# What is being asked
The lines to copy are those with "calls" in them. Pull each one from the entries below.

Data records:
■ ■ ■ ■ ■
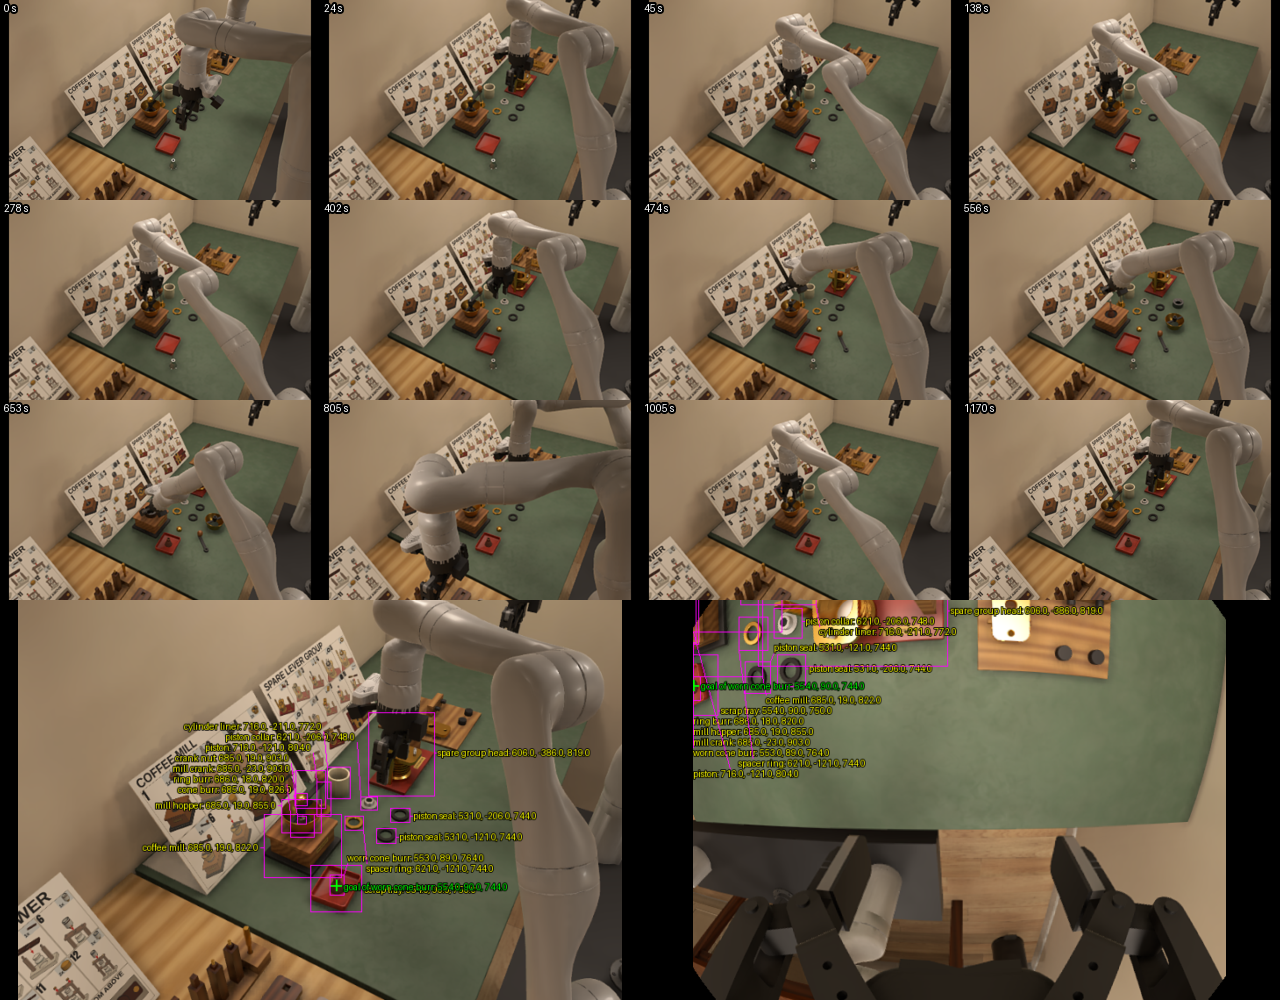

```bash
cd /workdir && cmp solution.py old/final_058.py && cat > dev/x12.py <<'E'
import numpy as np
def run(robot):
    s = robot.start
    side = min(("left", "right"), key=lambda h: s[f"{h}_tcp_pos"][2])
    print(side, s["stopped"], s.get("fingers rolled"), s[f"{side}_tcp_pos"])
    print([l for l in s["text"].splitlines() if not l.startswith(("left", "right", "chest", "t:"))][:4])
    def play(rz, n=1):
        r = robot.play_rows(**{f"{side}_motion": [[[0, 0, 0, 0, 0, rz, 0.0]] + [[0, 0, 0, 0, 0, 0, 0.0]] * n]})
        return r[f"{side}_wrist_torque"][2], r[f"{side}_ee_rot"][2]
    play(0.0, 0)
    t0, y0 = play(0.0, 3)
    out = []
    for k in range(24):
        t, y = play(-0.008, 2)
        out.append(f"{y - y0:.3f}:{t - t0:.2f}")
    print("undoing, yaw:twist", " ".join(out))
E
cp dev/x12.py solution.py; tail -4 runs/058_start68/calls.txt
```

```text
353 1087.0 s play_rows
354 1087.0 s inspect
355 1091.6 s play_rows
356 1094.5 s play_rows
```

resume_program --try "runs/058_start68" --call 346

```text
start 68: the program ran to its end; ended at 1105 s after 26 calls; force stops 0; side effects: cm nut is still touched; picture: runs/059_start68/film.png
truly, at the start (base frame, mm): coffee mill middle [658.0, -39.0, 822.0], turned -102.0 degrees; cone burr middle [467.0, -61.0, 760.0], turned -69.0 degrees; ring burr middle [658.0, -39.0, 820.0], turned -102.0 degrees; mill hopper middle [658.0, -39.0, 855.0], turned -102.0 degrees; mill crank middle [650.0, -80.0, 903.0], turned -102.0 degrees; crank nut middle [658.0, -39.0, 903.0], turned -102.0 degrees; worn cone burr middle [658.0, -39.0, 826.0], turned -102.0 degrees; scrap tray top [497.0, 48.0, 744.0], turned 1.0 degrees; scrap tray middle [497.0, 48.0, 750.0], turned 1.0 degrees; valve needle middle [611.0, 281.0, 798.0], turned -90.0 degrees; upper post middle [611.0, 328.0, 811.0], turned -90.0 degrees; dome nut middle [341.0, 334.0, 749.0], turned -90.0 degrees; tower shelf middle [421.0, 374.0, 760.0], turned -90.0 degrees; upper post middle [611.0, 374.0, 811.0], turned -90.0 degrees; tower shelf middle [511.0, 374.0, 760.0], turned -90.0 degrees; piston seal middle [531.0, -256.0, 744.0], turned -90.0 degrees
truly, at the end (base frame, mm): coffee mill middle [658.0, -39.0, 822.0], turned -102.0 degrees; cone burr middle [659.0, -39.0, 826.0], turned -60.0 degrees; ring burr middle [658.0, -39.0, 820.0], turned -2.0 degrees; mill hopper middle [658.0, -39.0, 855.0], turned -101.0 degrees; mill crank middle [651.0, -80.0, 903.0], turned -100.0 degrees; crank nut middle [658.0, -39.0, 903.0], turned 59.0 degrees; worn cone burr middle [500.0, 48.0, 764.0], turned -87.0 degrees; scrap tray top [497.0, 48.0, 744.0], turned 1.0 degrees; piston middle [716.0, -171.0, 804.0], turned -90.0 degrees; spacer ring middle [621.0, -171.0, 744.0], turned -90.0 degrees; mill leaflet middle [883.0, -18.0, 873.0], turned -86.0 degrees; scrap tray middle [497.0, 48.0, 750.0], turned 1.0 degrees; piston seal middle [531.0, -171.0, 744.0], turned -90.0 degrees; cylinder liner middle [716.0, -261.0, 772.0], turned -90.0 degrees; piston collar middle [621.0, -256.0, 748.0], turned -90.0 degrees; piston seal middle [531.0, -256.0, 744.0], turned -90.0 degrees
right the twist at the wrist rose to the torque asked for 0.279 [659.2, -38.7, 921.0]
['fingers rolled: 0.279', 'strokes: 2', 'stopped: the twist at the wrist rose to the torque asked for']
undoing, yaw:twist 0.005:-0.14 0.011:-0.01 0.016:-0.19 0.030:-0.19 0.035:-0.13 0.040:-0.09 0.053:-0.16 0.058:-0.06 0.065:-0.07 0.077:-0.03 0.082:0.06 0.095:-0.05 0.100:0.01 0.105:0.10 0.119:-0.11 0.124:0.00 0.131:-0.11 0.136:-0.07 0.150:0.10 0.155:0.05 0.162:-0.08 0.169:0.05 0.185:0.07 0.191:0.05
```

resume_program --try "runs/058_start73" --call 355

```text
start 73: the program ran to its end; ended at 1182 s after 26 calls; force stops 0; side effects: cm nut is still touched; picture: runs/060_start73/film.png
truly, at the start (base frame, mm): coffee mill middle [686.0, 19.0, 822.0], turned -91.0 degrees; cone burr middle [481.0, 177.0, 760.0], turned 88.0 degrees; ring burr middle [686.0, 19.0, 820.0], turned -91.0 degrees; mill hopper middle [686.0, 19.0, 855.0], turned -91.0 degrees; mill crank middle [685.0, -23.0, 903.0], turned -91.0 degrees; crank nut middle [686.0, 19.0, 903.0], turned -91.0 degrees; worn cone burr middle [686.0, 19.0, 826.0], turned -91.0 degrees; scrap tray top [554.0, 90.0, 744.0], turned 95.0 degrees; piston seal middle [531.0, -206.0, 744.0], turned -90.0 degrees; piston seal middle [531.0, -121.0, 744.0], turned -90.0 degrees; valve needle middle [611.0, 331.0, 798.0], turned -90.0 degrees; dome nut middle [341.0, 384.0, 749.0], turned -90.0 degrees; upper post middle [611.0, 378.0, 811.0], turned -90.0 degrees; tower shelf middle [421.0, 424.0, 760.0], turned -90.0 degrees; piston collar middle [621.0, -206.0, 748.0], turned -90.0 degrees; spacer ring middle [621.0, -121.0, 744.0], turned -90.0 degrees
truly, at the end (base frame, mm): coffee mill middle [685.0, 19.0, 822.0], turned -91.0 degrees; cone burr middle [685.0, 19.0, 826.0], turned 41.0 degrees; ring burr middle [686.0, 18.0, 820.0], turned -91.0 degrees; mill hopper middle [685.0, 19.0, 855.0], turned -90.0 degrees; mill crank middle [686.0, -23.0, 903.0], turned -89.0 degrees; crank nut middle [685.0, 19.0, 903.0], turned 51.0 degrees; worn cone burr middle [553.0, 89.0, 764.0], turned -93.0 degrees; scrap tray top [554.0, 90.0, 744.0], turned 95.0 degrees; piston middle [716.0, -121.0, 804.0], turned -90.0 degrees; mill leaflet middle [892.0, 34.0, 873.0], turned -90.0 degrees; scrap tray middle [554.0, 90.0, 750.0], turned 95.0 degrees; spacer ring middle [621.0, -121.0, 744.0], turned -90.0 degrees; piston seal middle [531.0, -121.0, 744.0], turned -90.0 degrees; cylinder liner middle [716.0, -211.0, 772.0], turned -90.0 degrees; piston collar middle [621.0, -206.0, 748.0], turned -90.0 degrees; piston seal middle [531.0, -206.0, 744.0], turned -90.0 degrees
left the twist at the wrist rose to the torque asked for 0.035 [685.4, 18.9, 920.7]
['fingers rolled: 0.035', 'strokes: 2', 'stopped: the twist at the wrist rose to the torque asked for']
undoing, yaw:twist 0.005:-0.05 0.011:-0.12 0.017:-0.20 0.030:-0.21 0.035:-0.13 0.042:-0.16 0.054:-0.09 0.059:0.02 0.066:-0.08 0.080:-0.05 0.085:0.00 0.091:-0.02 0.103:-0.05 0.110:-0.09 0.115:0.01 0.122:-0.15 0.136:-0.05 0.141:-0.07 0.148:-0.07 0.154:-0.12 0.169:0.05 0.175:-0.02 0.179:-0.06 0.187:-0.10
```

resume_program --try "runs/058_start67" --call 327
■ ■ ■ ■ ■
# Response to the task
cp dev/x12.py solution.py; tail -4 runs/058_start68/calls.txt
start 68: the program ran to its end; ended at 1105 s after 26 calls; force stops 0; side effects: cm nut is still touched; picture: runs/059_start68/film.png
start 73: the program ran to its end; ended at 1182 s after 26 calls; force stops 0; side effects: cm nut is still touched; picture: runs/060_start73/film.png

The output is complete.